Decías que termina tu contrato ¿Cuál es tu intención? ¿Qué te gustaría?
Me encantaría quedarme, pero no depende de mí. Tengo una persona que me maneja y él se preocupará de eso. Yo sólo quiero jugar y recuperarme. Pero me gustaría quedarme, salir campeón. Me encantaría.

“He madurado demasiado”

Seba Toro frente al espejo

El presente de Seba Toro contrasta con lo que vivía hace un año. Había alcanzado regularidad en Iquique, pero estaba muy lejos de lo que él quería. Nunca dejó de pensar en Colo-Colo, el equipo de su vida y trabajó para pavimentar su regreso. Con la distancia del tiempo Toro habla de su salida del club y asume sus errores con autocrítica.

¿Por qué saliste de Colo-Colo en su momento?
Lo que pasa es que a mí se me dio todo muy rápido. Empecé a jugar, salir campeón y además era uno de los mejores valores del equipo. Se me dio todo muy rápido y por eso me equivoqué mucho. Me fui un año y ese año me sirvió mucho para darme cuenta lo que había perdido acá.

¿Qué perdiste?
Bueno, de Iquique como institución no puedo decir nada. Pero no están las comodidades de acá. La gente no es lo mismo, acá se llena el estadio, allá los superclásicos no se pueden jugar y eso molesta y duele. En Iquique hay que tener mucha más motivación porque es un equipo pequeño, va poca gente al estadio. Acá sabemos que la gente va a venir a apoyar.

¿Qué sentías cuando venías a jugar contra Colo-Colo?
Me daba mucha pena y rabia porque sabía que podía estar acá y por estupideces que hice no estaba.

¿Qué aprendiste?
Maduré demasiado. Antes pasaba peleando, me hacían entrevistas y yo disparaba no más, no pensaba nada. Uno crece y se da cuenta que tiene que estar meditando todo. En la cancha no hay que pelear con los rivales, no hay que discutir tanto, hay que dedicarse a jugar. Ahora me he dedicado a jugar y gracias a dios ha salido bien.

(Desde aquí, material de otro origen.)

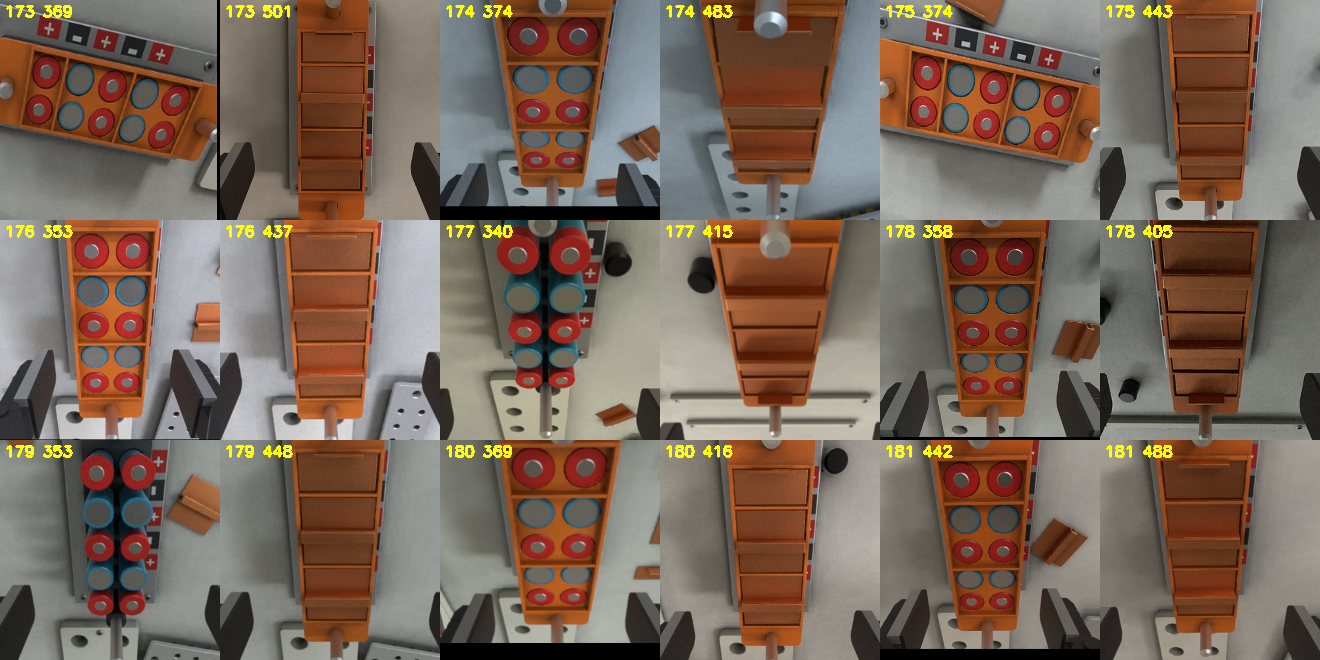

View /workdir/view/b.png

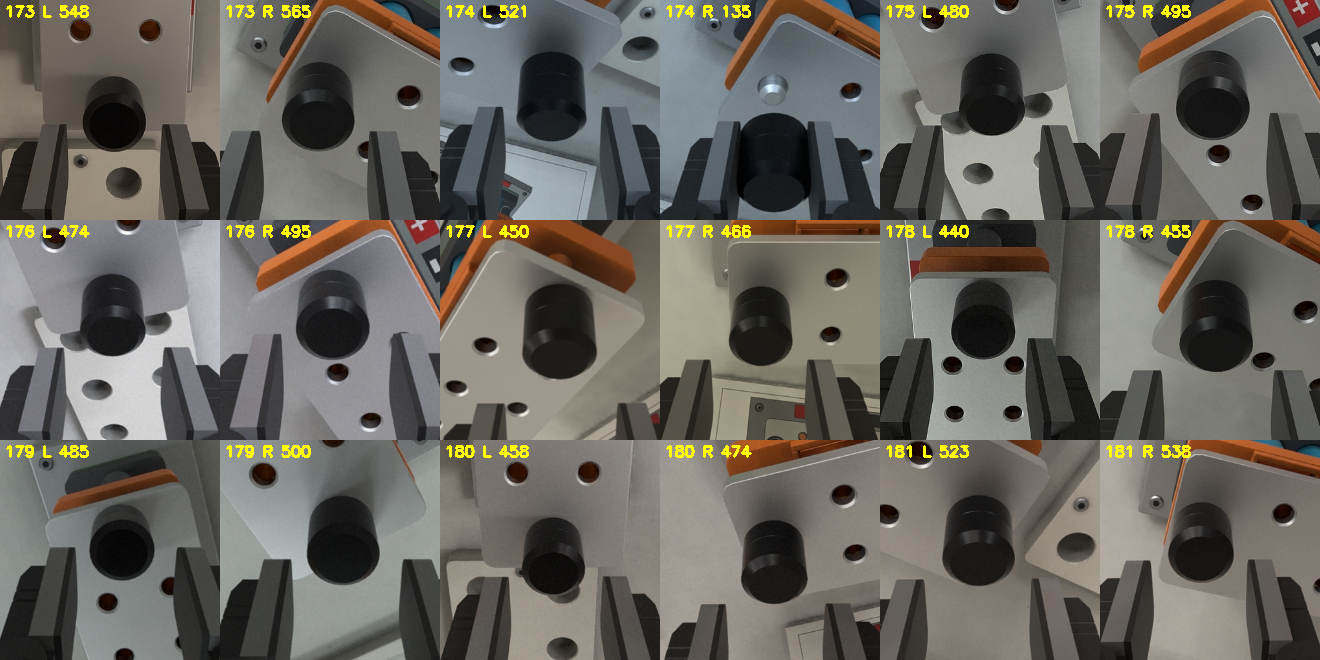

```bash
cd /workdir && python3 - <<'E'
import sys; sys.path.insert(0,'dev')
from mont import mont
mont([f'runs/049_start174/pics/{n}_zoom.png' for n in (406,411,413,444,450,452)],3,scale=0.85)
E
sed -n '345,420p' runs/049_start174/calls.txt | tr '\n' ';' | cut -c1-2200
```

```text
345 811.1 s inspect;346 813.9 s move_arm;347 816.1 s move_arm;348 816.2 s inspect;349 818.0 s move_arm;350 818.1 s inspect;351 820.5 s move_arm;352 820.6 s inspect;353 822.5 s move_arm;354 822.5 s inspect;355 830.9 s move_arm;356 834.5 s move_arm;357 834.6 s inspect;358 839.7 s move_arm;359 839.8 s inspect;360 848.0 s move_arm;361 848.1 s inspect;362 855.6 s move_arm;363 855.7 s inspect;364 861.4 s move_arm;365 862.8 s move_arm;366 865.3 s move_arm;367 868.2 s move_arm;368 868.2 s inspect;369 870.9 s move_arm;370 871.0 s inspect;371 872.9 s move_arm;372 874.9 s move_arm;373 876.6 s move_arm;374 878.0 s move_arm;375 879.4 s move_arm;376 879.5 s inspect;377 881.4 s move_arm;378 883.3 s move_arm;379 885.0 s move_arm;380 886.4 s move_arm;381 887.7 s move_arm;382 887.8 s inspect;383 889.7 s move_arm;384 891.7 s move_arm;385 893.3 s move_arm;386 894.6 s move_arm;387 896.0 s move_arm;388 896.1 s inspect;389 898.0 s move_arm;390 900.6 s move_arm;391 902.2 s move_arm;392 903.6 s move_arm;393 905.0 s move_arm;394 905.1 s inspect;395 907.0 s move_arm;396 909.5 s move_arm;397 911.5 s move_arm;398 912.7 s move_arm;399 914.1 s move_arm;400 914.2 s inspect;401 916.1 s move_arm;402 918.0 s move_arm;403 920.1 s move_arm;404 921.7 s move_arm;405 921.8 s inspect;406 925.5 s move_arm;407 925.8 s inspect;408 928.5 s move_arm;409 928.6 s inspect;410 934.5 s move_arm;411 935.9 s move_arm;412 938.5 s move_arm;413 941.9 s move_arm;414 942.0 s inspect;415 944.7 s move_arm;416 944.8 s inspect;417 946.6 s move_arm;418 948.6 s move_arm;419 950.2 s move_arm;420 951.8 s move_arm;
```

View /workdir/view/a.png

¿Imaginaste alguna vez después de la lesión, cuando no estabas tan considerado o cuando jugaste por la Filial, un presente como éste?
En su momento no lo pensaba. Yo cambié todo cuando nació mi hijo (Lukas). Empecé a entrenar más duro, empecé a jugármela. Llegaron Tito y Miguel, me dieron la oportunidad y yo estaba bien preparado para hacerlo. Cuando no te tienen considerado uno a veces baja los brazos. Yo en un momento los había bajado y con el nacimiento de mi hijo repunté, empecé a entrenar bien y todo se da bien con la llegada de Tito.

¿Cómo nació esa polera que mostraste en el Clásico que decía ‘Jesús es albo’?
Es que yo soy muy colocolino, venía a la barra, yo por Colo-Colo hacía y deshacía, aparte que soy muy católico, creo mucho en Dios y me nació hacer eso. Hay un caballero que viene para acá y hace poleras, a él le dije si me la podía hacer, quedó bonita me gustó mucho. La voy a ocupar siempre.

¿Qué significa para ti que en el equipo titular haya siete canteranos?
Es importante. En su momento subí yo con Esteban (Pavez) que somos de la misma edad, subimos juntos, que ahora se dé con los más chicos o que esté Fierro que ya es grande y un ídolo del club… Esto habla muy bien del trabajo que se hace en cadetes.

Un mensaje para los muchachos del fútbol joven
Que se esfuercen, que no bajen nunca los brazos, el que es colocolino nunca los va a bajar y va a dejar todo en la cancha.

¿Y a los hinchas?
Que los entiendo porque yo fui mucho tiempo hincha. Ahora que andamos un poquito mejor que lo disfruten y nos apoyen.